In July, 1937 Williams started calling himself Hank, thinking that Hank sounded better than Hiram when he came to country music. He got his start singing on the radio in Montgomery beginning his music career in 1937 on radio station WSFA, where producers hired him to host his own 15 minute program twice a week for $15. (That's about $246 a week by today's standards.)
When several members of his band, the "Drifting Cowboys" were drafted into the military for World War II, Hank had trouble with their replacements. Hank had a 4-F deferment because of injuries he suffered in a Texas rodeo accident. He fell from a bull.
This is also when his drinking became a problem and WSFA dismissed him because of his alcoholism.
He failed in a 1946 audition for Nashville's "Grand Ole Opry", but signed a deal with Sterling Records that year, moving on to MGM Records in 1947. That's when his string of hits started.
He recorded many of his own songs - 35 of them became Top Ten Hits, including eleven Number Ones.
Some of his major hits included "Hey Good-Looking"
Other memorable songs were "Take These Chains from My Heart", "I'm So Lonesome I Could Cry" and "Jambalaya (on the Bayou)".
"Your Cheatin' Heart" was written and recorded in 1952, but released after his 1953 death.
Hank's songs were also recorded and covered by numerous artists, and have been hits in various genres. Tony Bennett had a number one seller with "Cold, Cold Heart".
Hank married Audrey Shepherd in December, 1944 and she managed his career for nearly a decade.
They had a son Randall, famously known as Hank Williams Jr, a star in his own right.
But the marriage deteriorated because of Hank's drug and alcohol abuse problems and they divorced in May, 1952. In October that same year, Hank married Billie Jean Jones Eshilmar.
She was also married to country singer Johnny Horton and was known professionally as Billie Jean Norton.
Hank's career suffered because of alcoholism and prescription drug abuse, caused in part by several years of back pain.
On New Year's Eve, 1952 Hank had to cancel a Nashville concert because of weather related travel problems and went on to Canton, Ohio, where a New Year's Day concert was set.

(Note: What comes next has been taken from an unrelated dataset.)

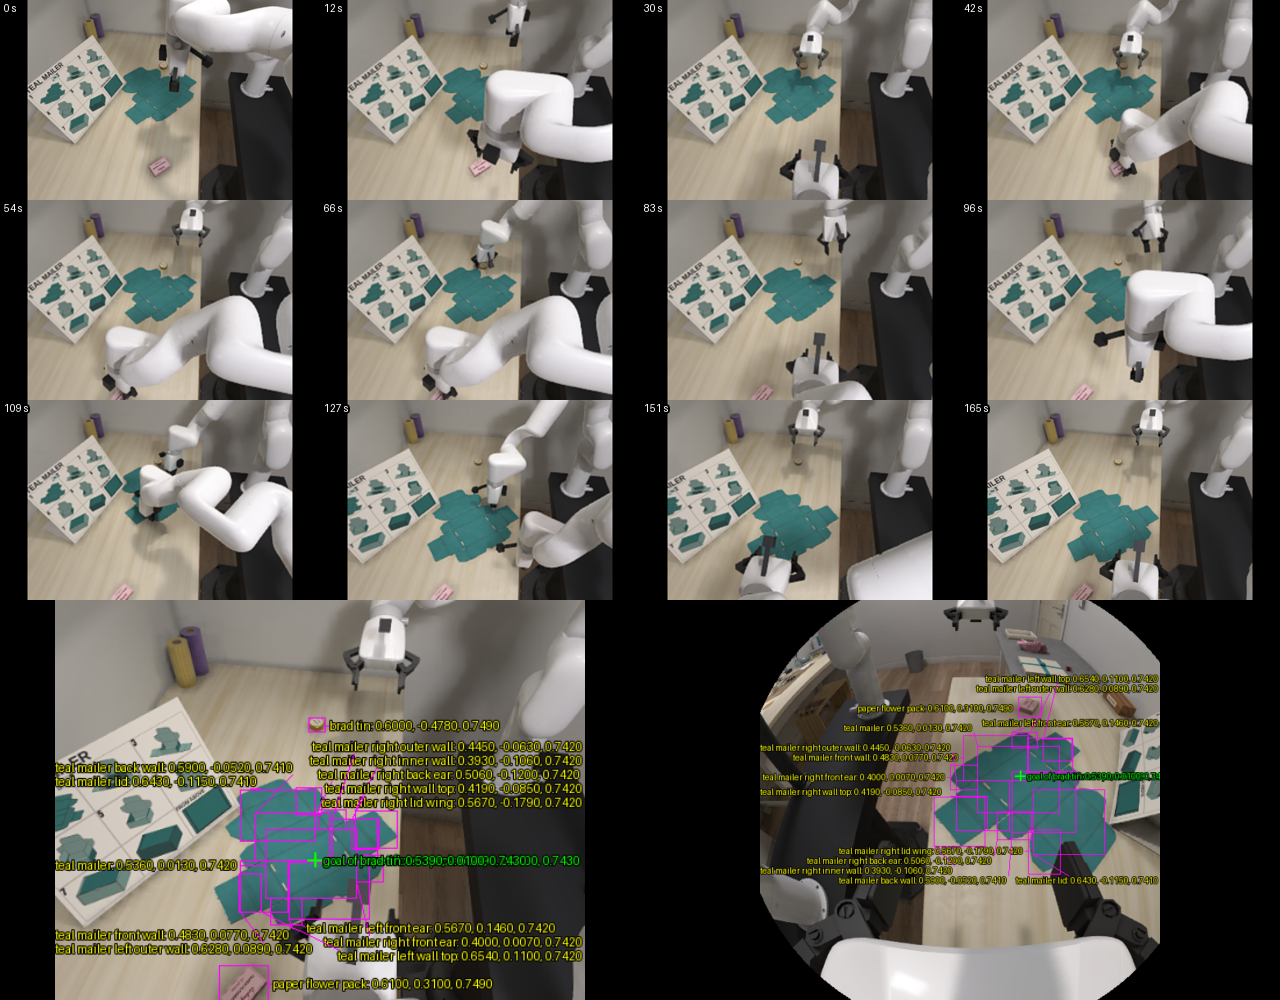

While the year 1953 was only a few hours old, Hank Williams was found dead in a parked car. His driver had stopped at an all-night restaurant in Bristol, Virginia but Hank wasn't hungry and waited in the car. Police found some empty beer cans and unfinished lyrics with his lifeless body.
And autopsy showed he died from heart failure, made worse by his abuse of pills and alcohol.
A funeral was held in Montgomery and his coffin was placed on a flower covered staged. An estimated crowd of as many as 25,000 people paid their respects, the largest event the town had ever seen.
Hank's buried in Montgomery.
He's in the Country Music Hall of Fame, the Songwriter's Hall of Fame and the Rock and Roll Hall of Fame and has a star on Hollywood Boulevard.